Darmawan menambahkan, Indonesia sebagai negara kepulauan dengan sumber EBT dan pusat permintaan yang tidak saling terhubung perlu memiliki transmisi hijau.
"Pengembangan pembangkit EBT ini bisa dipercepat dengan pembangunan jaringan transmisi yang terkoneksi dengan baik,” kata Darmawan.
Dia mengatakan, sumber energi EBT yang mayoritas bersifat intermiten akan diatasi dengan pembangunan smart grid dan flexible generation. Dengan adanya skema ini, listrik yang berasal dari EBT bisa dipasok lebih besar tanpa harus mengkhawatirkan faktor intermitensi.
Baca Juga
Darmawan juga menegaskan PLN membuka seluas luasnya ruang kolaborasi dengan berbagai pihak. Upaya Perseroan dalam mereduksi emisi memerlukan dukungan dari semua pihak, tak terkecuali dari China.

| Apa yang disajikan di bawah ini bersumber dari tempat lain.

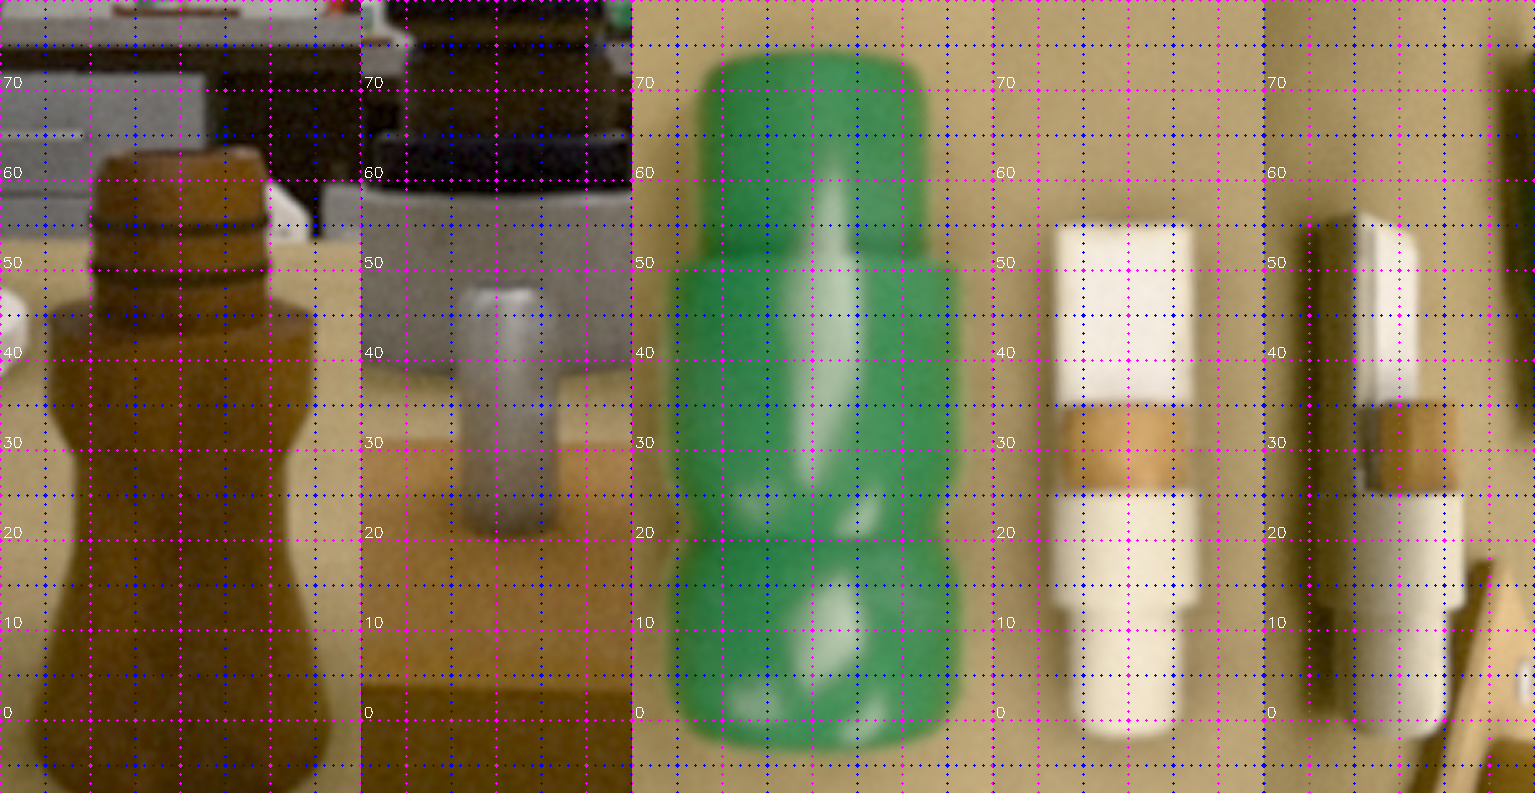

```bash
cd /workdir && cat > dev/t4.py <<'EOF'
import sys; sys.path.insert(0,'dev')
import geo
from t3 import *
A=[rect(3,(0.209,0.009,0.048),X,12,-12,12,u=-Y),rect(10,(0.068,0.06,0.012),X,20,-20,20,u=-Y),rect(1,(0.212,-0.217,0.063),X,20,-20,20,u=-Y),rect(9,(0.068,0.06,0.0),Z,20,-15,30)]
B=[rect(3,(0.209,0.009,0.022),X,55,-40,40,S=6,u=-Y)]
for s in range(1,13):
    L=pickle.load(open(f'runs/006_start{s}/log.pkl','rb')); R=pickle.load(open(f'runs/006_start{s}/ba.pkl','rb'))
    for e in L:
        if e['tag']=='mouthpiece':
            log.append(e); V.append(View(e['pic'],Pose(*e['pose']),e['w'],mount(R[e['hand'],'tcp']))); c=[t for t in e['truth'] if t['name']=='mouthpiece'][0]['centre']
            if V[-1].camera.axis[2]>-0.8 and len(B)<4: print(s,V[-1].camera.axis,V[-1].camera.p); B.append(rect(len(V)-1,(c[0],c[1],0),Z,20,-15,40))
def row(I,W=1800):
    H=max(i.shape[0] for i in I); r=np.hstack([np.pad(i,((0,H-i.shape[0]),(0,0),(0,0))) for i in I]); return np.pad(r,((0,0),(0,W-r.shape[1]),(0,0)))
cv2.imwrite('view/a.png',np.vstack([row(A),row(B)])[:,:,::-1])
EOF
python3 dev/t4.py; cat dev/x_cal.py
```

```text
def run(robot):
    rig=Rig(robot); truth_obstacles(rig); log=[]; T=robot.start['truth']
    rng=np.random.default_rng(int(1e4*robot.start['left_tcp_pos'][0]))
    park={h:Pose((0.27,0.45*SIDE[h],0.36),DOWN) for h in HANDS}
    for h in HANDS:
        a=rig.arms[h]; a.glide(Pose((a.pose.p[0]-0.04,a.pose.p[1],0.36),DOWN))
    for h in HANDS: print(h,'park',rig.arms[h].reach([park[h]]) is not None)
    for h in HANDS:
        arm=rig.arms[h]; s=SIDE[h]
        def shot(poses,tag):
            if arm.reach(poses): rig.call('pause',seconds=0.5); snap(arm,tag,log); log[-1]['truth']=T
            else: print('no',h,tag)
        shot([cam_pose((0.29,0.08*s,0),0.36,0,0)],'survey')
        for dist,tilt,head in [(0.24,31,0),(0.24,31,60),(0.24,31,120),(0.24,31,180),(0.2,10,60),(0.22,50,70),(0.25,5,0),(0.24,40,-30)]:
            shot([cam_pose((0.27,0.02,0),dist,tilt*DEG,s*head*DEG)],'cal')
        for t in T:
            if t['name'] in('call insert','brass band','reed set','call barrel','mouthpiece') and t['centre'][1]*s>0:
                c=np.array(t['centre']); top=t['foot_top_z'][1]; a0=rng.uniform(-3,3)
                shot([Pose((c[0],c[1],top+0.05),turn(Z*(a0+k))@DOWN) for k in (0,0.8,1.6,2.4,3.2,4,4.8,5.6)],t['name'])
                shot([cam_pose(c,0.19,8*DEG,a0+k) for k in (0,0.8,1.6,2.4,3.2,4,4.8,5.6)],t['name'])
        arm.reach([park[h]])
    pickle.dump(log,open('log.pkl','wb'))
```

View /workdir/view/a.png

"PLN membuka peluang kerja sama dengan mengedepankan spirit of fairness, di mana semua kerja sama dan peluang investasi mampu mendorong terwujudnya transisi energi, serta meningkatkan pertumbuhan ekonomi di tanah air," kata dia.
Sebelumnya, PLN menyebut, jaringan listrik atau grid dengan panjang kurang lebih 23,648 kilometer mesti terbangun untuk mendukung investasi baru pembangkit listrik EBT sebesar 62 gigawatt (GW) sampai 2040.
Hitung-hitungan itu berasal dari studi yang dibuat PLN lewat skenario accelerated renewable energy with coal phase down atau ACCEL sepanjang ruas Sumatra, Kalimantan, Sulawesi, Nusa Tenggara untuk evakuasi ke Jawa, sebagai pusat permintaan listrik.
Kebutuhan investasi grid itu diperkirakan mencapai US$31 miliar setara dengan Rp480,8 triliun (asumsi kurs Rp15.510 per dolar AS). Adapun, PLN berencana menambah porsi EBT 62 GW dalam revisi rencana usaha penyediaan tenaga listrik (RUPTL) yang baru.
“Itu syaratnya ya untuk bisa mencapai 62 GW [pembangkit EBT], pembangunan grid-nya itu harus jadi syarat utama,” kata EVP of Energy Transition and Sustainability PLN Kamia Handayani kepada Bisnis, Rabu (27/9/2023).
Melansir rencana kerja PLN, jaringan listrik Sumatra-Jawa direncanakan dapat beroperasi pada 2029 mendatang, dengan investasi sekitar US$6,5 miliar.
Selanjutnya, jaringan listrik Kalimantan-Jawa ditargetkan dapat beroperasi pada 2036, dengan kebutuhan investasi sebesar US$11,3 miliar.
Sementara itu, jaringan listrik Sulawesi ditargetkan beroperasi pada 2026, dengan nilai investasi US$2,4 miliar.
Di sisi lain, jaringan listrik yang menghubungkan Sumba, Bali ke Jawa diharapkan rampung sebelum 2040. Evakuasi listrik yang menghubungkan Jawa dari Suma itu diperkirakan bakal menelan investasi baru sekitar US$4,2 miliar.
“Membutuhkan pendanaan yang sangat murah karena kan transmisi itu bangunnya lama secara komersial kurang menarik jadi butuh pendanaan yang sangat murah untuk bisa berhasil dan dukungan perizinan agar cepat,” kata dia.